By examining the complete chart, we can observe that the model’s predicted value has almost always increased. Nevertheless, even when declines were reported, they were often in the range of a few percent.


The 200W SMA’s historical accuracy and superior performance
Following that, the inventor of the indicator demonstrates the Confluence Floor Model’s historical accuracy by showing zoom-ins of three past macro lows for the Bitcoin price. These were the bear market lows during the 2014/15 and 2018/19 bear markets, as well as the March 2020 COVID-19 disaster. Interestingly, in none of these instances did the Bitcoin price fall below the model’s predicted value.
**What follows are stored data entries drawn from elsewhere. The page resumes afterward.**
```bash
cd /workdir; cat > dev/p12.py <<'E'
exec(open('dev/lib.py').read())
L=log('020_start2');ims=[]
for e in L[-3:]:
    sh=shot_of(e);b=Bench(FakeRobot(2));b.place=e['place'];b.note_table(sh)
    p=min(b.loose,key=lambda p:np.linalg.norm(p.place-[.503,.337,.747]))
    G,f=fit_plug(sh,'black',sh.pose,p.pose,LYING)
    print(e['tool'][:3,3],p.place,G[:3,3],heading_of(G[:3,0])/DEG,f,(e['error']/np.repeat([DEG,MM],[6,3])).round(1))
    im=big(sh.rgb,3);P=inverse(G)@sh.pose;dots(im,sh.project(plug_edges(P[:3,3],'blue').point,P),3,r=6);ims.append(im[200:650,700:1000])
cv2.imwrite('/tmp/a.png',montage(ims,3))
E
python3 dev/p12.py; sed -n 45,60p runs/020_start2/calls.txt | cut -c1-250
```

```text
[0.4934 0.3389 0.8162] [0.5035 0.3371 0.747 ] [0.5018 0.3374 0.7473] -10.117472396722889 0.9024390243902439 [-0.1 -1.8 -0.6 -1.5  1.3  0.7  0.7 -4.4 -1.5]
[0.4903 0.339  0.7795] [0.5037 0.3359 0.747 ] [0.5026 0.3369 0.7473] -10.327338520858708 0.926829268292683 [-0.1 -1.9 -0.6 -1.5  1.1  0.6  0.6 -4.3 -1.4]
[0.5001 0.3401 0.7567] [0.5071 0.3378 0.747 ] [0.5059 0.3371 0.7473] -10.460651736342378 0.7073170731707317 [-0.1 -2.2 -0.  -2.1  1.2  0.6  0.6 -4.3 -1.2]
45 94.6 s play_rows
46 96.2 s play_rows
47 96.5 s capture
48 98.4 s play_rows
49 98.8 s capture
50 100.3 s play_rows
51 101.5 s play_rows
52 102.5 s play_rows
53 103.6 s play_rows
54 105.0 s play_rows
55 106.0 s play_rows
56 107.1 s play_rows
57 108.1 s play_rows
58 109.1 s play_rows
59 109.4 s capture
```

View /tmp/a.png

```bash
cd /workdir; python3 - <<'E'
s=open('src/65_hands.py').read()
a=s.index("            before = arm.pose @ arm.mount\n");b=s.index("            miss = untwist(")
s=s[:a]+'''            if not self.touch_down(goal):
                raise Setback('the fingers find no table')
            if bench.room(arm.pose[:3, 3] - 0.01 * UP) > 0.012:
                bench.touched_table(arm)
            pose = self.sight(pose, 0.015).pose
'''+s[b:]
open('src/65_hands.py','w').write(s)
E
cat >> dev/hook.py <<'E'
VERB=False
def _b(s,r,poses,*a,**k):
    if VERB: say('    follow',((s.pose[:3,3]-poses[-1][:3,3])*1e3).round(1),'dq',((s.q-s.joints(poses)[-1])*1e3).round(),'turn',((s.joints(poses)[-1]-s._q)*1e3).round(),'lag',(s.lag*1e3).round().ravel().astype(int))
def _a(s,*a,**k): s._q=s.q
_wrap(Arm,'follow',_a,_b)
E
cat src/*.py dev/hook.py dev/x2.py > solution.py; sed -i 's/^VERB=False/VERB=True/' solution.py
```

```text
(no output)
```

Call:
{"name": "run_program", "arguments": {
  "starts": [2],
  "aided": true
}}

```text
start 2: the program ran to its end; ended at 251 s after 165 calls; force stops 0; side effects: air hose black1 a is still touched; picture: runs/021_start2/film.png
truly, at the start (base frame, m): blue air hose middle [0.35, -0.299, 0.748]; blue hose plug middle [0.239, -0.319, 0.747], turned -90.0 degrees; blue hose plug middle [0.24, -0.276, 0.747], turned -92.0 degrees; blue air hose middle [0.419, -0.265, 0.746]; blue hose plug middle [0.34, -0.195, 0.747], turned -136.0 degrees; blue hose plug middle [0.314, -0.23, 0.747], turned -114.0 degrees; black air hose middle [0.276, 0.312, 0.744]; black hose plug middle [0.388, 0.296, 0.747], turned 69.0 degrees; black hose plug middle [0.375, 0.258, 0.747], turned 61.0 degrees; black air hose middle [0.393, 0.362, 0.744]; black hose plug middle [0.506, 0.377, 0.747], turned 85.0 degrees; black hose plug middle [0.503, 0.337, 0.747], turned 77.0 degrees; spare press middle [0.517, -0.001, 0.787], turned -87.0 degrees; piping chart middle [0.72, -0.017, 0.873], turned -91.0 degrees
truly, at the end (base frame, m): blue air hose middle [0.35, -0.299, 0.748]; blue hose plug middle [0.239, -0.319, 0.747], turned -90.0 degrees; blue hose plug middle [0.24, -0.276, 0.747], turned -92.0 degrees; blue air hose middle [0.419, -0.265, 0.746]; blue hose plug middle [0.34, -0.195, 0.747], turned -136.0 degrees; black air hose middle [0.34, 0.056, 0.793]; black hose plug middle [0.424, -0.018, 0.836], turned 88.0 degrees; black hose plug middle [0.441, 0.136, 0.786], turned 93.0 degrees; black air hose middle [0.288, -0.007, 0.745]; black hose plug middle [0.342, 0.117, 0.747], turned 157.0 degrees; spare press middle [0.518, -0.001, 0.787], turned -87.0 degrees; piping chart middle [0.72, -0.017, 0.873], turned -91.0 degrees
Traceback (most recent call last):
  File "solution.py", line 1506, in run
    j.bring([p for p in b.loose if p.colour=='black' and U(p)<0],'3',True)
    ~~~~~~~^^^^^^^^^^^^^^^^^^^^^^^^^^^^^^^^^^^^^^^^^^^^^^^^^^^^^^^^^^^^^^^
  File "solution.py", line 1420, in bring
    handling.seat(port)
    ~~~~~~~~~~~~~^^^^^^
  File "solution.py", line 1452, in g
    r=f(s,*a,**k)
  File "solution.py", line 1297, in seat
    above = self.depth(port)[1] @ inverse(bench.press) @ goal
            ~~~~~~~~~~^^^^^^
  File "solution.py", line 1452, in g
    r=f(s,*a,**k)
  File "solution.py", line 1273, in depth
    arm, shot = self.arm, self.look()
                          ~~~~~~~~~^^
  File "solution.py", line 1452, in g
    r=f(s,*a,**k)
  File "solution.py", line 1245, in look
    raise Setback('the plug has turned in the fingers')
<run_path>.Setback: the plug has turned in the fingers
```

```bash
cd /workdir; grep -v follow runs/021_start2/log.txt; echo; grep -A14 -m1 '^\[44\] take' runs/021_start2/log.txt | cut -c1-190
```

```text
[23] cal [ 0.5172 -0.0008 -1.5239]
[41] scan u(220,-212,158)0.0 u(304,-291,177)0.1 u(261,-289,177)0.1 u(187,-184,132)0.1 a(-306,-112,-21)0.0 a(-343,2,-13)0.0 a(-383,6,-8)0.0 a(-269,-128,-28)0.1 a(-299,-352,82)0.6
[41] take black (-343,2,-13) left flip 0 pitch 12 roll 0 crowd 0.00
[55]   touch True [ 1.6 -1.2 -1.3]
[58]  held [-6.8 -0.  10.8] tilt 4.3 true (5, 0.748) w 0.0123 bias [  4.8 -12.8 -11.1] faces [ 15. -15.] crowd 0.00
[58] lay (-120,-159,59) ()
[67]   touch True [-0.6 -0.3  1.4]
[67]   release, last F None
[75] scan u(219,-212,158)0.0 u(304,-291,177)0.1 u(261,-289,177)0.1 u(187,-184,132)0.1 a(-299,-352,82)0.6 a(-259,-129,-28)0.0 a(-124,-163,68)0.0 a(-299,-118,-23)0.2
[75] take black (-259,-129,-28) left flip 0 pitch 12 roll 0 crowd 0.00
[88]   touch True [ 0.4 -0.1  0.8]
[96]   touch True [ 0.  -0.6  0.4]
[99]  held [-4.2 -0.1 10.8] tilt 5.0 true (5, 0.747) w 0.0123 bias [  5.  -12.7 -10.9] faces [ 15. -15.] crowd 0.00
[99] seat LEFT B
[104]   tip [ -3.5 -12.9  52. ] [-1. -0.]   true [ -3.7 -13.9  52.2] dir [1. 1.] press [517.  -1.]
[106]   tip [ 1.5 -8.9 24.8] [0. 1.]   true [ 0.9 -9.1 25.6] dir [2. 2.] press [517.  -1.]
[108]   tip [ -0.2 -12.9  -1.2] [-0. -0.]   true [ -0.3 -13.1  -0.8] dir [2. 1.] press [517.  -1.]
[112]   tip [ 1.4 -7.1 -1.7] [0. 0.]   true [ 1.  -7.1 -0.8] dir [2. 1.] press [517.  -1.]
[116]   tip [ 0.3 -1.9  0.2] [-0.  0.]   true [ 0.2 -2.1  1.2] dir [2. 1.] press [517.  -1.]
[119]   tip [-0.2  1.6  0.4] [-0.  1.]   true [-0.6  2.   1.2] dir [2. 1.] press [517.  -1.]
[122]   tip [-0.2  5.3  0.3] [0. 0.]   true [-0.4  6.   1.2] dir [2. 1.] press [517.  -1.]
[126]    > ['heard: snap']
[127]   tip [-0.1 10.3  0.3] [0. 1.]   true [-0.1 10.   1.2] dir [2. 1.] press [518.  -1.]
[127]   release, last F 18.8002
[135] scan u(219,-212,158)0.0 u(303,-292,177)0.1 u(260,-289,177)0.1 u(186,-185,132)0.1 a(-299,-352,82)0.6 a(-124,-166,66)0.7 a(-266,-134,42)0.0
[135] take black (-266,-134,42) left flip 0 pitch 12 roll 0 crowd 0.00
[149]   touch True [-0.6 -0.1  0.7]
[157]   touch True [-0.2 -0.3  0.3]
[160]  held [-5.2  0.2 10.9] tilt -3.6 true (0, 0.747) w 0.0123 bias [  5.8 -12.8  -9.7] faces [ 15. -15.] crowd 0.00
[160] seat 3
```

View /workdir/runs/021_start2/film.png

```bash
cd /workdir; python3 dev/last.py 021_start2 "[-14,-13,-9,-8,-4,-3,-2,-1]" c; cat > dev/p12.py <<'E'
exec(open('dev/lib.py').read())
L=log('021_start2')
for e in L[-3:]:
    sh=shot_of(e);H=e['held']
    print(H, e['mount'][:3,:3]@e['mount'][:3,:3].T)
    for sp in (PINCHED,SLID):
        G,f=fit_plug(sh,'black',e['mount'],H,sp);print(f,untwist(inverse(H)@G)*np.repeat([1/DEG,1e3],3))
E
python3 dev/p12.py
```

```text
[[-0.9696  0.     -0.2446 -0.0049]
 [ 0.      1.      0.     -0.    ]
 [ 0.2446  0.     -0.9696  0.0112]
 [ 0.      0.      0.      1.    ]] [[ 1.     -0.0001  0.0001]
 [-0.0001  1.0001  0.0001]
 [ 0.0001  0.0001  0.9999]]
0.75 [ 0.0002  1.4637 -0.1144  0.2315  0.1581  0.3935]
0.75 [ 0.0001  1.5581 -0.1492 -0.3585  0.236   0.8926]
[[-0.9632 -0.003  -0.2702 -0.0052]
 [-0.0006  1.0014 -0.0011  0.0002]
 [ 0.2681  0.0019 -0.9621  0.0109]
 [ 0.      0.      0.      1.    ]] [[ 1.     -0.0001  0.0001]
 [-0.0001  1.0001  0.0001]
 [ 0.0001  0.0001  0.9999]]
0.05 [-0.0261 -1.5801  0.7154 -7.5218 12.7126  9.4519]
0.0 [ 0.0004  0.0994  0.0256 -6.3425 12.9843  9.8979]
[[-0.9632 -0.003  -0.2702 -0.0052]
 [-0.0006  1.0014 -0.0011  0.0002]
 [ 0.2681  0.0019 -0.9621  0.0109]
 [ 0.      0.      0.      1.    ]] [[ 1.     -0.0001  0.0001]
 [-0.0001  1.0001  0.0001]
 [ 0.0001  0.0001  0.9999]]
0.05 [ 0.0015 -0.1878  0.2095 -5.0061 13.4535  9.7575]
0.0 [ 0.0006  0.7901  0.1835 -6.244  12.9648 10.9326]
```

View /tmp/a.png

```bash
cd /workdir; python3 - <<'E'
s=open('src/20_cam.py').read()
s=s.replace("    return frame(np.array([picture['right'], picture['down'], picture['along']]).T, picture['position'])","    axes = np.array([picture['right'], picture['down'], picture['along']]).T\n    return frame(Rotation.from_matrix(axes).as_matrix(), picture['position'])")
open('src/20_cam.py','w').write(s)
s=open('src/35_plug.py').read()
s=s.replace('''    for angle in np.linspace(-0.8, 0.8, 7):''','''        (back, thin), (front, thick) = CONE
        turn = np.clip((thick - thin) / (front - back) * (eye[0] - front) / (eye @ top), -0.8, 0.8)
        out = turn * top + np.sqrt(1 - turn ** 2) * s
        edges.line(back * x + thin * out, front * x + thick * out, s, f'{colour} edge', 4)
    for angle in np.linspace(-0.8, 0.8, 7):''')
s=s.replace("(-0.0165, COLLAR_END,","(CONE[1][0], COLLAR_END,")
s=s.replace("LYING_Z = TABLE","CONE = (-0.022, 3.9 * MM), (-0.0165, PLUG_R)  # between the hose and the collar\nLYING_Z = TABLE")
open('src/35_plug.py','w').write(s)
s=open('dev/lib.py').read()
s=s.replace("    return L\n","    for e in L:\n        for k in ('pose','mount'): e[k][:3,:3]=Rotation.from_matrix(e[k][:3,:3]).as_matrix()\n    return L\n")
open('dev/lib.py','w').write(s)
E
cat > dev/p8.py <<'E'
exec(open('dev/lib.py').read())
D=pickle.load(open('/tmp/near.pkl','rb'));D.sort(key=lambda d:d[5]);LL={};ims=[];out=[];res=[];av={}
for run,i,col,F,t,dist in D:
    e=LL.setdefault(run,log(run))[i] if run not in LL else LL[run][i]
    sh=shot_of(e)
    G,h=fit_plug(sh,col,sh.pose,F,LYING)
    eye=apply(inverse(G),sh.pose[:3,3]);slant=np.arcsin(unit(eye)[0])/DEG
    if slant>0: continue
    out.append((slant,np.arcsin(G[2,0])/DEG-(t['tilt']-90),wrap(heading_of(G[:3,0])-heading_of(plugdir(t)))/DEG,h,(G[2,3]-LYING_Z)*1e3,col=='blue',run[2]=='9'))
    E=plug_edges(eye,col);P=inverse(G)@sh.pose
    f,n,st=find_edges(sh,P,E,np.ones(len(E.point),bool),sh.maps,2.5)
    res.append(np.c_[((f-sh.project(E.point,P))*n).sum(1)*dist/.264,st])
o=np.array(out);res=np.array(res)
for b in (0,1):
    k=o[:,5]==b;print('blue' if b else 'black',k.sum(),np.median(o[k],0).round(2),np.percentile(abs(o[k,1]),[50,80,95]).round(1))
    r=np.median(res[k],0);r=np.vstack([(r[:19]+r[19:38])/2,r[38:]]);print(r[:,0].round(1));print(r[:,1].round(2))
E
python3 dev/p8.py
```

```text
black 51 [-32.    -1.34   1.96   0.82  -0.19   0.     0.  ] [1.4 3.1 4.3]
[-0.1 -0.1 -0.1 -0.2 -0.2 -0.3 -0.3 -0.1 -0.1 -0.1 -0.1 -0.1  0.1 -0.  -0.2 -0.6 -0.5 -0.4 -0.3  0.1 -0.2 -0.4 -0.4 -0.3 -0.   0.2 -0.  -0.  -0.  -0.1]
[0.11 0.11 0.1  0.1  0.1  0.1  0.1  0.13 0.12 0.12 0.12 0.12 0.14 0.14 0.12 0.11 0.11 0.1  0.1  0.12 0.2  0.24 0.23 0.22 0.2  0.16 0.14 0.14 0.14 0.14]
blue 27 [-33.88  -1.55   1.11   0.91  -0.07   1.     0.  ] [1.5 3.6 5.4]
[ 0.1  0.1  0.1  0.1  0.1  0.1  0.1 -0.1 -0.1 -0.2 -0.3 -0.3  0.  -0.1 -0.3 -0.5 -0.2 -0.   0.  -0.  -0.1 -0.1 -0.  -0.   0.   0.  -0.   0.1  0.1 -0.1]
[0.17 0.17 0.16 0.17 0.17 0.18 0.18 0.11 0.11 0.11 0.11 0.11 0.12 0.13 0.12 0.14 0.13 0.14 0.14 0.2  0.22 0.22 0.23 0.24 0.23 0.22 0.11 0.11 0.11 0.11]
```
As a result, PlanC asserts that the Confluence Floor Model is a superior indicator to the more well-known 200-week simple moving average (SMA). There are three causes for this:

  • better usability: daily updates vs weekly updates
  • better accuracy: no daily closes below vs 36 daily closes below
  • better confluence: combination of 3 on-chain analysis models vs single technical analysis model

The Confluence Floor Model is another intriguing piece of on-chain analysis that can assist investors in managing market risk successfully. If we use today’s Bitcoin price of $39,000 as the ceiling and $26,768 as the floor, the maximum downside risk today is -31%.

If, on the other hand, one begins with the November 2021 all-time high of $69,000, Bitcoin would experience a 61 percent decrease from the ATH following its attainment of the model value. As a result, this would not be as severe a collapse as previous bear markets (80-85 percent ). However, it is something that should be expected as this new digital asset class matures and gains institutional acceptance.

Disclaimer: These are the writer’s opinions and should not be considered investment advice. Readers should do their own research.